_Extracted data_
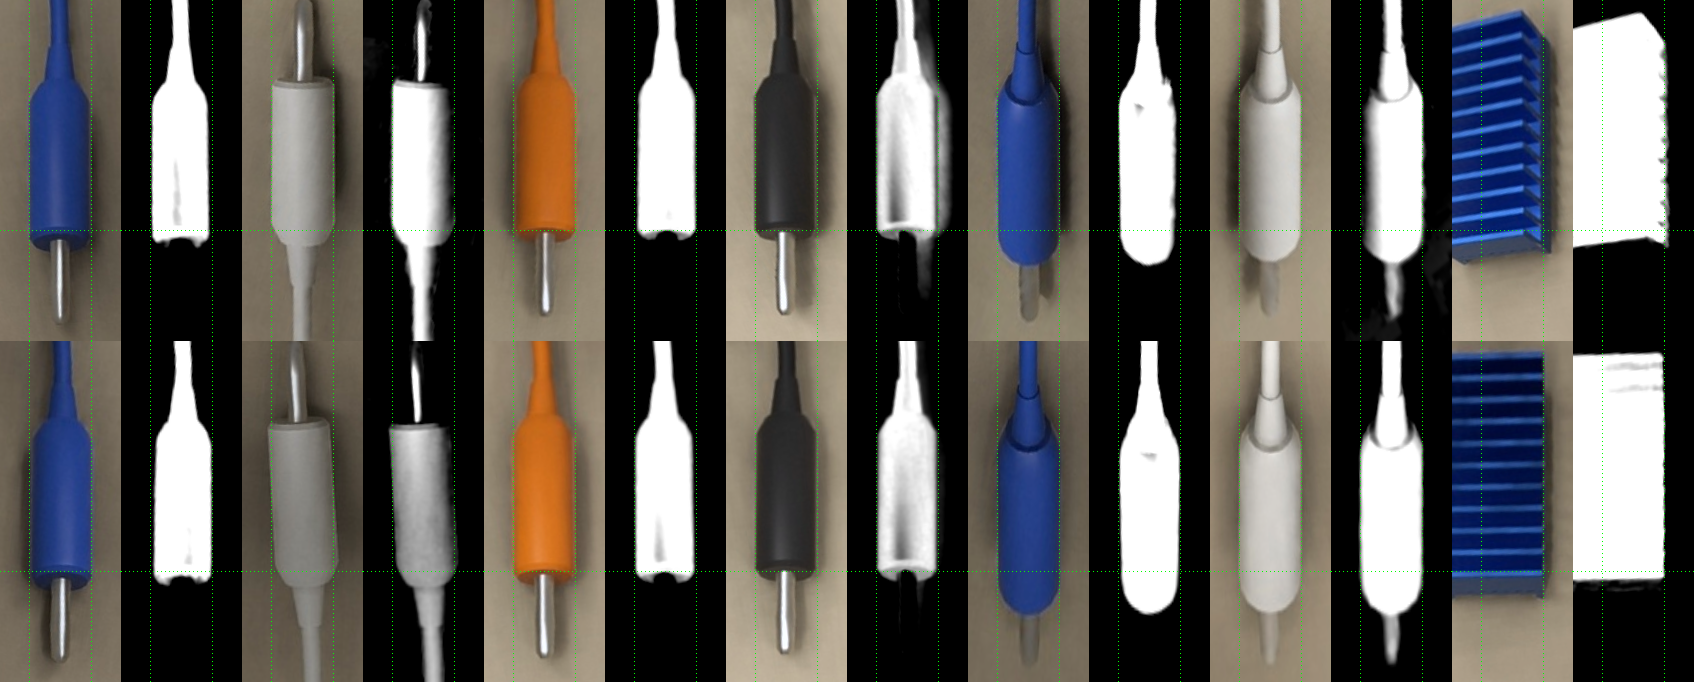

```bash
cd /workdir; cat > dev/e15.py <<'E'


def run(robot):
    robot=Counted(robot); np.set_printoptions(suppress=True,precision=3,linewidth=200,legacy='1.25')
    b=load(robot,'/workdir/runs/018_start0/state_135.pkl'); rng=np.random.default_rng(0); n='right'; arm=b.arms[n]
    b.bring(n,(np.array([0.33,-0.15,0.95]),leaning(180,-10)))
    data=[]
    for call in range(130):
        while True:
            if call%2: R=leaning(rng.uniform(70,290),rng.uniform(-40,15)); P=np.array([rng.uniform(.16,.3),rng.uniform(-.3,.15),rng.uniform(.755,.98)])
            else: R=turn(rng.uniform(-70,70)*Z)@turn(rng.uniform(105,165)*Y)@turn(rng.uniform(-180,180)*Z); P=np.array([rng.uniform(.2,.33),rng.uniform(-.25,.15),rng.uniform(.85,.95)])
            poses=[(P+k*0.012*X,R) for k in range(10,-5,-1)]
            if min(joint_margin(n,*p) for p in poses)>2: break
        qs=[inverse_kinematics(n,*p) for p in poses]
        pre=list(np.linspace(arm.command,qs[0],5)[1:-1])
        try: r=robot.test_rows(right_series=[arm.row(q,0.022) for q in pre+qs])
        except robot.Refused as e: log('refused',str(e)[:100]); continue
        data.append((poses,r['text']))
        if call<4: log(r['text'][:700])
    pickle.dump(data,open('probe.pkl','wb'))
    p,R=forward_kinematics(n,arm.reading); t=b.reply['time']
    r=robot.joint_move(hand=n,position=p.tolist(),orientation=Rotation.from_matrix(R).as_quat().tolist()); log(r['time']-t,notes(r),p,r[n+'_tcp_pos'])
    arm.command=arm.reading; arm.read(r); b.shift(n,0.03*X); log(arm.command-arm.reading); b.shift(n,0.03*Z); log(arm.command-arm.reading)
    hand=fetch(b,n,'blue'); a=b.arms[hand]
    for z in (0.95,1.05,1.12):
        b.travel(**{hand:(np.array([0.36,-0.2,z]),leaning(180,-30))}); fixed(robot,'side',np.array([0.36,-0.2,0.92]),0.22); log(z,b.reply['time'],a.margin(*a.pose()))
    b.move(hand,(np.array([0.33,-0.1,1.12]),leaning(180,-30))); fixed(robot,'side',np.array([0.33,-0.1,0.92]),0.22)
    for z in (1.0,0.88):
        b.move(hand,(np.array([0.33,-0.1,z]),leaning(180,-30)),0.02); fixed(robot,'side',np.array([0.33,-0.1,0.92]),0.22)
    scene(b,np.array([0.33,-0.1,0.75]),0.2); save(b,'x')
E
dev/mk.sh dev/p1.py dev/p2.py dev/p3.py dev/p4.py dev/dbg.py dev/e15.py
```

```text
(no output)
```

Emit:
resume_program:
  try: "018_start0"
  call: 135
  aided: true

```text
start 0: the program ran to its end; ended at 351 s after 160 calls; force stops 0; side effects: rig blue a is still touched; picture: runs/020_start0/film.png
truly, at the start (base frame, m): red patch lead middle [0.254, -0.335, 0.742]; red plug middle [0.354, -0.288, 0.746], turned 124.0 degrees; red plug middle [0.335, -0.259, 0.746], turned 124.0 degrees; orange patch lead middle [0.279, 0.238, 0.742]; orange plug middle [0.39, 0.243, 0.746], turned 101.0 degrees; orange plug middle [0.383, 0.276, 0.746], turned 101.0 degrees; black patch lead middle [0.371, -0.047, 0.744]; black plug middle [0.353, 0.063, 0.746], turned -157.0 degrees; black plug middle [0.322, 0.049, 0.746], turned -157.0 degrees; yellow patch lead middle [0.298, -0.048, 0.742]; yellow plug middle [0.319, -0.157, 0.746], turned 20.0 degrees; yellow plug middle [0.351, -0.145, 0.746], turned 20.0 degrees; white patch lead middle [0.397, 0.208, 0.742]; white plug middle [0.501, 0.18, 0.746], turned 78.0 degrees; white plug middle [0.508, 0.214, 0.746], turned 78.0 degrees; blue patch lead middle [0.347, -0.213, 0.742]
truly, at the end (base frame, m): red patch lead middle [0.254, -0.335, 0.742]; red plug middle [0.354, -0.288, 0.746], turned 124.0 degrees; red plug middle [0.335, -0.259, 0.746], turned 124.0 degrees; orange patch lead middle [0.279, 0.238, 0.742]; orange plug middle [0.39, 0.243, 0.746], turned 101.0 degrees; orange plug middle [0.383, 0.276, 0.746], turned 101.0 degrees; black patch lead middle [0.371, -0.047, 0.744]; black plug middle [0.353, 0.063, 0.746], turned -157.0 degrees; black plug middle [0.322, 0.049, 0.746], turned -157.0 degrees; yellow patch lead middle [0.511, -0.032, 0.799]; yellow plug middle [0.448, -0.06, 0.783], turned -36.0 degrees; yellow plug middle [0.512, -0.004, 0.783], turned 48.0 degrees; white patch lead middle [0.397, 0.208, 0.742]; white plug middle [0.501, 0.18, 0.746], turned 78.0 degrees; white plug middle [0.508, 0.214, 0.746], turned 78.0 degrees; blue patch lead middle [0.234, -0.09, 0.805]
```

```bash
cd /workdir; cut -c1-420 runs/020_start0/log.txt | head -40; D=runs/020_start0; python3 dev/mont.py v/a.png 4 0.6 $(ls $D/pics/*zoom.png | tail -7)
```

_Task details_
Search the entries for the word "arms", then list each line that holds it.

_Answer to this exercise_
    b=load(robot,'/workdir/runs/018_start0/state_135.pkl'); rng=np.random.default_rng(0); n='right'; arm=b.arms[n]
    hand=fetch(b,n,'blue'); a=b.arms[hand]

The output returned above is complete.